Poirot: Death on the Nile, 2004.
The Body in the Library, 2004.
SIDELIGHTS:
British playwright Kevin Elyot is perhaps most well known for his award-winning play My Night with Reg, the first Royal Court Theatre production to go directly from the Royal Court Upstairs to London's prestigious West End since The Rocky Horror Show in 1972. There is a sadness in this play, in part because its gay characters are concerned with the fact that they are heading into middle age, but mostly because the central figure, Guy, who, because of his fear of AIDS, has limited his encounters primarily to phone sex, dies by the third act from the one actual sexual act in which he indulged.
My Night with Reg takes place over a period of years, and as it opens, Guy is hosting a housewarming party to which he has invited university friends John and Daniel, the latter an art dealer who is living with Reg, the subject of the play, but who never appears in it. When Reg dies, the grieving friends return to Guy's apartment, where John opens up to Guy about the affair he had been having with Reg. The romantic Guy, who is desired by none of the others, has had a long-time crush on John, and listens to his pain as he deals with his own. It seems that everyone except Guy had slept with the sexy Reg at one time or another, including partners Bernie and Benny who have stayed together and become homebodies for the same reason Guy has avoided sex.
San Francisco Chronicle reviewer Steven Winn wrote that in My Night with Reg Elyot "is neither coy nor heavy-handedly ironic in the way AIDS plays its hand. The men move on, pairing up, breaking off, and dying out through the years. They do what they can, sometimes honorably and sometimes not, muddling on in irrational times." New York Times critic Ben Brantley felt that My Night with Reg "is far less celebratory than such similar works as David Dillon's Party and even Terrance McNally's tear-dotted Love! Valour! Compassion! But it is also less garishly self-lacerating than the granddaddy of them all, Mart Crowley's Boys in the Band [1968]. The central premise of Boys was that beneath the flashy exteriors of its wise-cracking gay men lay irreparably broken hearts. Part stripped down to reveal hearts that were sweet and compassionate. The hearts of the characters in Reg are simply lonely, aching for obscure objects of desire that can never be fully claimed."

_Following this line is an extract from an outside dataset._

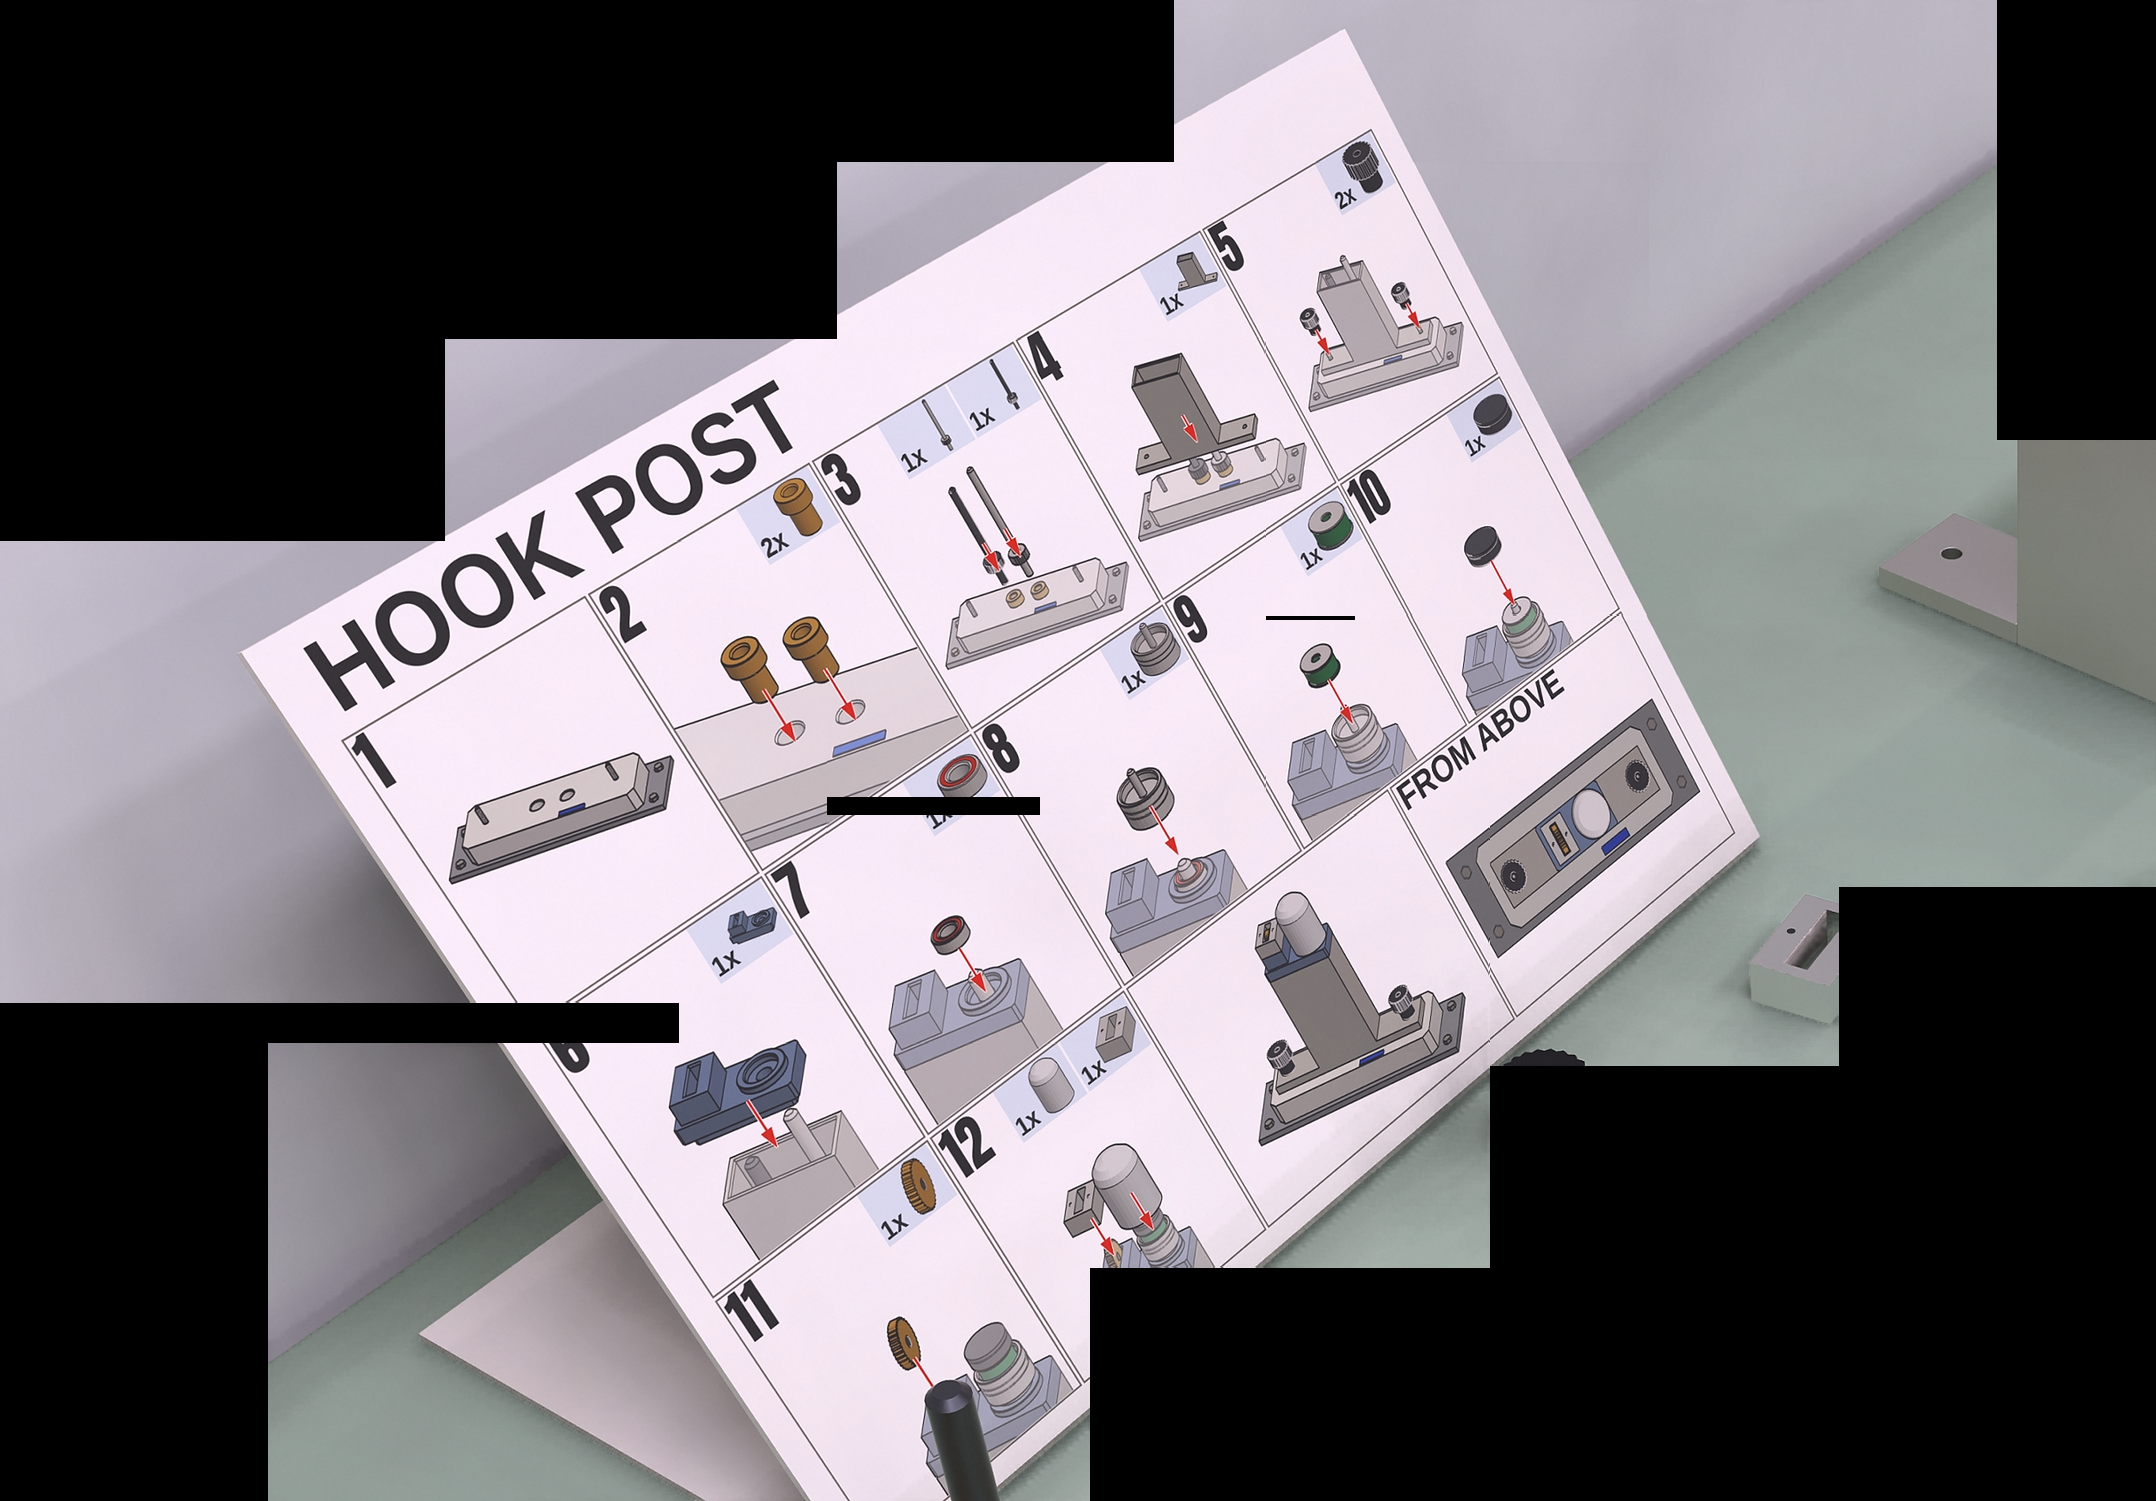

The protagonist of The Day I Stood Still is Horace, isolated gay man who in this case has loved his straight friend Jerry since their school days. Jerry carefully rejected Horace's careful advances, they remained friends, and when Jerry marries Judi, Horace became the godfather of the couple's son, Jimi. Horace leads a very quiet existence, watching televison, reading, and occasionally bringing in a partner for hire. The day of the title is the day on which Judi, now a widow, and Jimi visit Horace, and he is immediately struck with the fact that Jimi closely resembles his father. Jimi, who is recovering from a failed gay relationship, may offer the unfulfilled promise that Horace never experienced with Jerry.
Reviewing the play in the New York Times, Benedict Nightingale compared The Day I Stood Still to My Night with Reg, calling Elyot's work "a rueful and wittily written comedy about the desperate, droll longings of the terminally unattractive in a world of sexual plenitude. The feelings at its center happen to be gay, but they could equally well be heterosexual, and they are certainly very English."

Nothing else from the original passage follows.